US Pending Home Sales Up In October Amid Rising Interest Rates Concern - Realtors Group

US Pending Home Sales Up in October Amid Rising Interest Rates Concern - Realtors Group

US pending home sales, or signed contracts to buy existing homes, rose 7.5% in October from a decline the previous month as purchasers sought to get ahead of a widely anticipated hike in interest and mortgage rates, the National Association of Realtors (NAR) said

WASHINGTON (UrduPoint News / Sputnik - 29th November, 2021) US pending home sales, or signed contracts to buy existing homes, rose 7.5% in October from a decline the previous month as purchasers sought to get ahead of a widely anticipated hike in interest and mortgage rates, the National Association of Realtors (NAR) said.

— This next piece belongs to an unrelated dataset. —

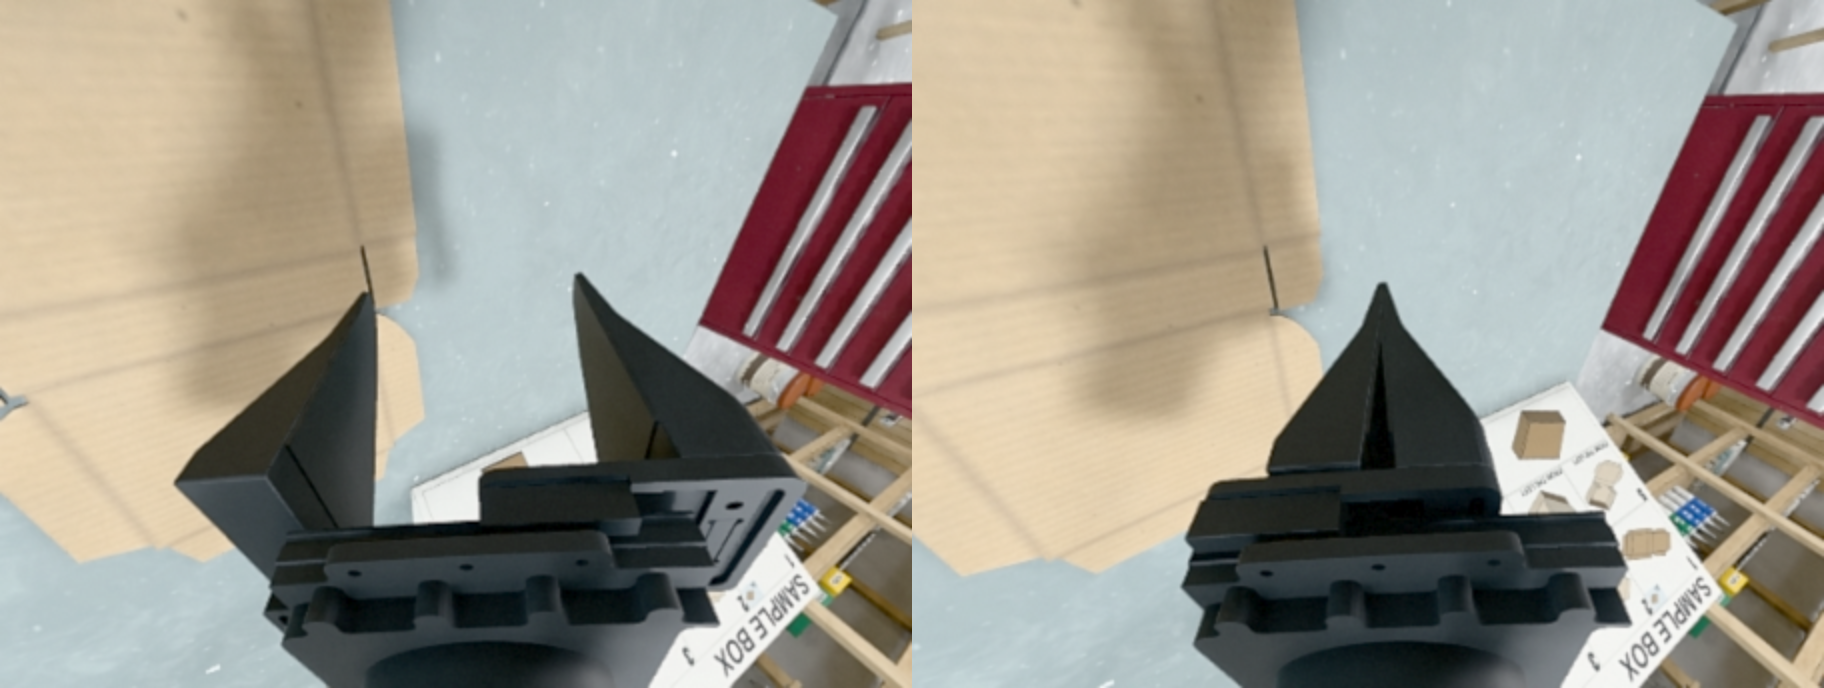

"Motivated by fast-rising rents and the anticipated increase in mortgage rates, consumers that are on strong financial footing are signing contracts to purchase a home sooner rather than later," NAR Chief Economist Lawrence Yun said in a news release. "This solid buying is a testament to demand still being relatively high, as it is occurring during a time when inventory is still markedly low."

Pending home sales fell an unexpected 2.3% in September, according to NAR's records.

October's surge was probably the result of the desire of home buyers to try and lock in a purchase before the year ended as many continued to find very limited homes listed for sale, NAR said.

Total housing inventory at the end of October was down 0.8% from September, when it stood at 1.25 million units, and down 12.0% from one year ago, when it was at 1.42 million, NAR said.

At October's sales pace, what was sold represented a 2.4-month supply. A balanced market would be represented by sales of 4 to 6-month supply, NAR said.

Dire housing shortages in the United States since the financial crisis of 2007-2008 and last year's coronavirus outbreak have pushed up existing home prices to beyond the means of many Americans.

The median selling price for existing-homes in the United States rose 17.8% in July from a year earlier to hit a record high of $359,900.

To compound the housing problem, the Federal Reserve is expected to raise interest rates anywhere between the middle and end of 2022 in what would be the first hike of its kind since the COVID-19 outbreak in 2020.